Hispanic girls share stories of empowerment
BY TERRY FLORES, Kenosha News
Some grew up in peaceful villages where the air was clean and crowing roosters were their alarm clocks. Others picked fruit fresh every day and rode on horses. Still others left gang-infested towns, away from violence.
They love their mothers’ cooking, but enjoy burgers, marvel at snow in the winter and cars everywhere.
While each are from different backgrounds, the members of HERMANAS, Kenosha Unified’s empowerment group for Hispanic girls, said they view their successes and challenges both through the lens of their Hispanic roots and in American culture.
On Friday, they shared poems celebrating both at the first Bilingual Poetry Expression presentation and potluck dinner. HERMANAS stands for Hispanic Educational Resource Mentoring and Navigating Academic Success.
Amanda Arroyo, a sophomore at Harborside Academy, said she loves her loud Puerto Rican family, who have taught her to learn from mistakes, and she enjoys being at her school.
“I go to a school where everyone is positive,” she said before about 20 parents and others who attended the event. “No matter what happens, I’m from a family who says, ‘Don’t complain because you have it so good.’”

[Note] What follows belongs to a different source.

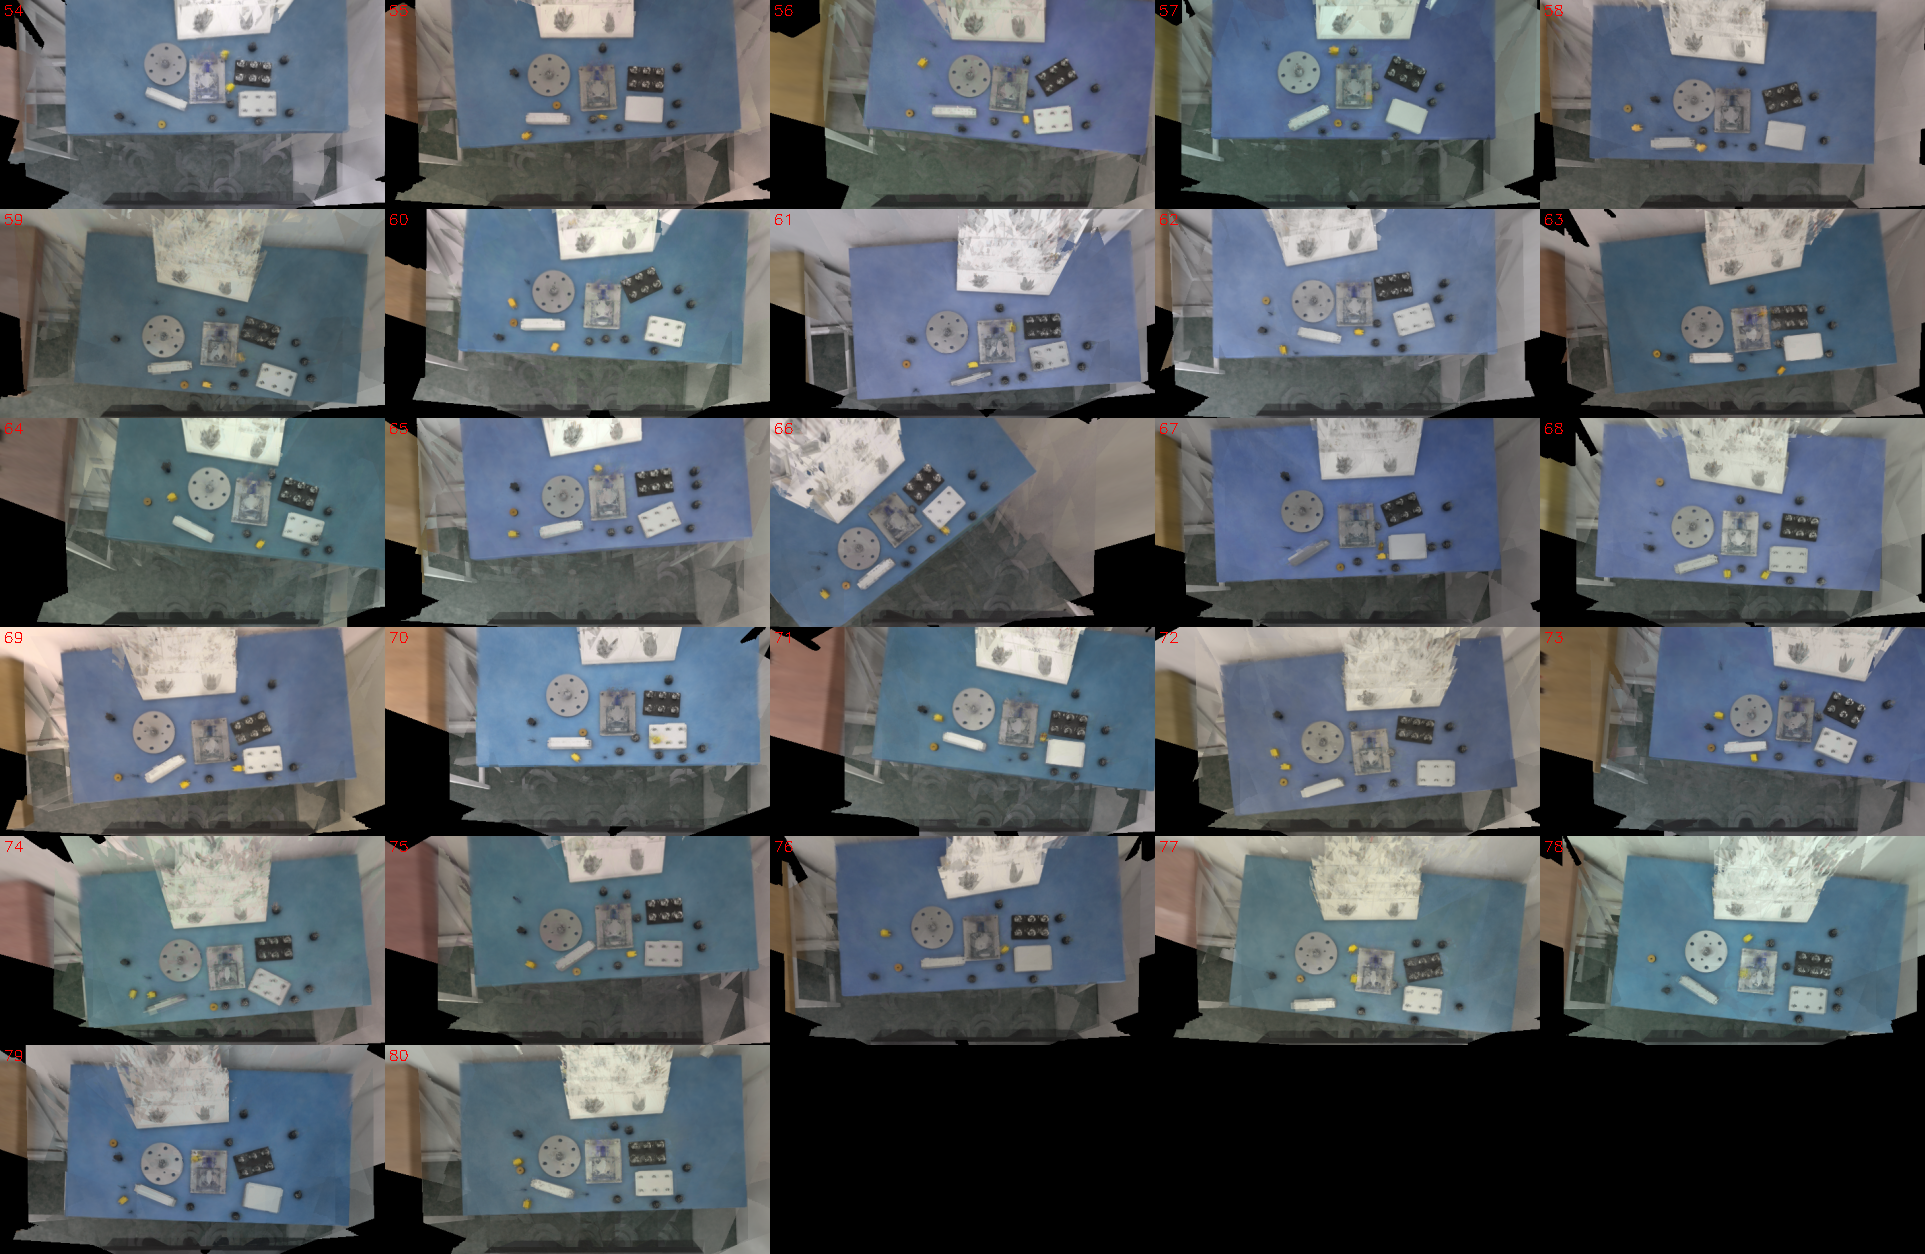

Estrella Vincencio, who graduated last week from Indian Trail Academy, came from a place “where there were gangs everywhere,” before moving to a safer city with her family in her new-found home of Kenosha.
Moving to the United States, she saw falling snow for the first time and “so many cars.”
She said she found she belongs in both worlds in a “mixture of everything I have left.”
“This is where I am from,” she said.
Jesus Santos said she is from a family who “likes to do a lot of things together.”
“I am from where they use horses instead of cars,” she said. “From where there is no gangs or shootings.”
MarKisha Henderson Diaz, who considers herself a “small-town girl,” has traveled to many places, from celebrating luaus to life in the Bronx.
“I am from a family where every day is an adventure,” she said.
Her sister Meralisse Maceira, a seventh-grader at McKinley Middle School, was proud of her family’s service in the military and being able to hang tough in male-dominated sports.
“I’m from boys who pick me (for their teams) so they don’t get their butt kicked,” she said. “That’s where I’m from.”
Consuelo Bridgeman, the group’s adviser, said she was proud of the girls, some of whom could barely whisper their names to her before joining the group.
Beatrice Arroyo, a parent volunteer, said the confidence they have built will enable them to succeed in becoming anything they want, from doctors and lawyers to judges.
Next month some of the girls will be attending the League of United Latin American Citizens’ youth leadership camp in Puerto Rico, for which they raised funds by selling hundreds of tamales. The girls are also members of the league’s youth council.
“These ladies will make it, and we won’t stop until they do,” she said.